Information on the impact of nutrition funding has also been limited. The Performance of Australian Aid report 2016-17 does indicate that Australian-funded programs provide nutrition services to 2.1 million women and children in Indonesia and 130,000 women and children in Pakistan.
In 2020, Japan will be hosting the next Global Nutrition Summit, and by this time most of the financial and policy pledges in 2013 will have expired or will be reaching their end date. Therefore, it is timely for countries such as Australia to make new pledges, to reflect the increased action needed to achieve agreed global nutrition goals. It is also timely for the Australian Government to revisit a recommendation in a hurried 2016 report by the Joint Committee on Foreign Affairs, Defence and Trade to “develop a stronger regional policy and funding focus under Australia’s Official Development Assistance program on both nutrition-specific and nutrition-sensitive activities.”

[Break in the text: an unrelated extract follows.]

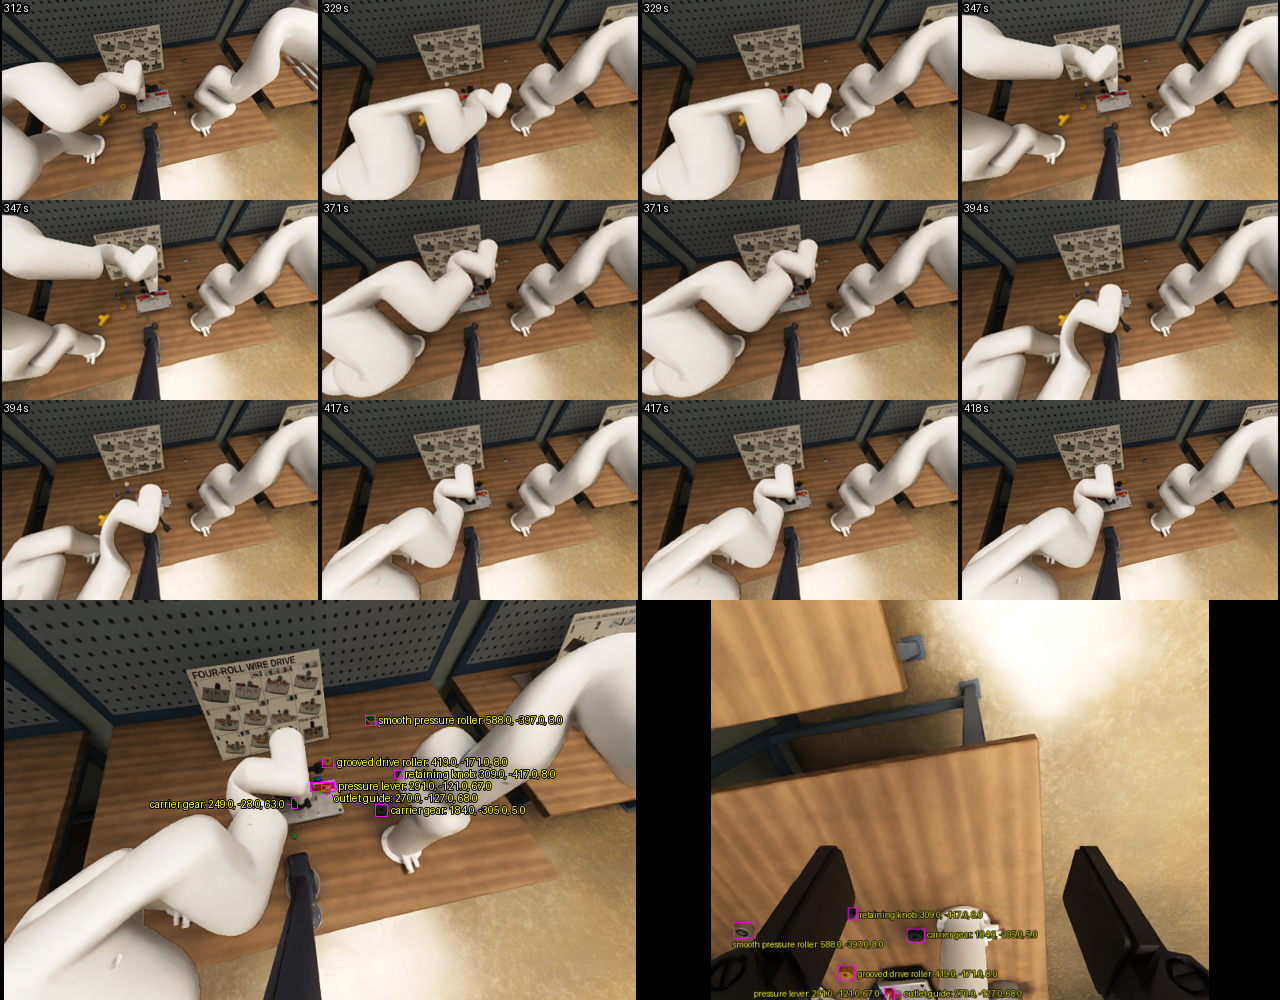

The ACTION Partnership report also suggests that increased transparency on nutrition spending and its impacts is required, given the limited data available from many governments.
The launch on 11 October at the World Bank Annual Meeting in Bali of a Human Capital Index that ranks countries on key indicators of whether young people can achieve their potential, such as the rate of stunting, should promote increased transparency on nutrition funding and outcomes. And increasing the priority for nutrition in Australian aid would be a valuable initiative for the new Assistant Minister for International Development, Senator Anne Ruston (a former Assistant Minister for Agriculture), to take up.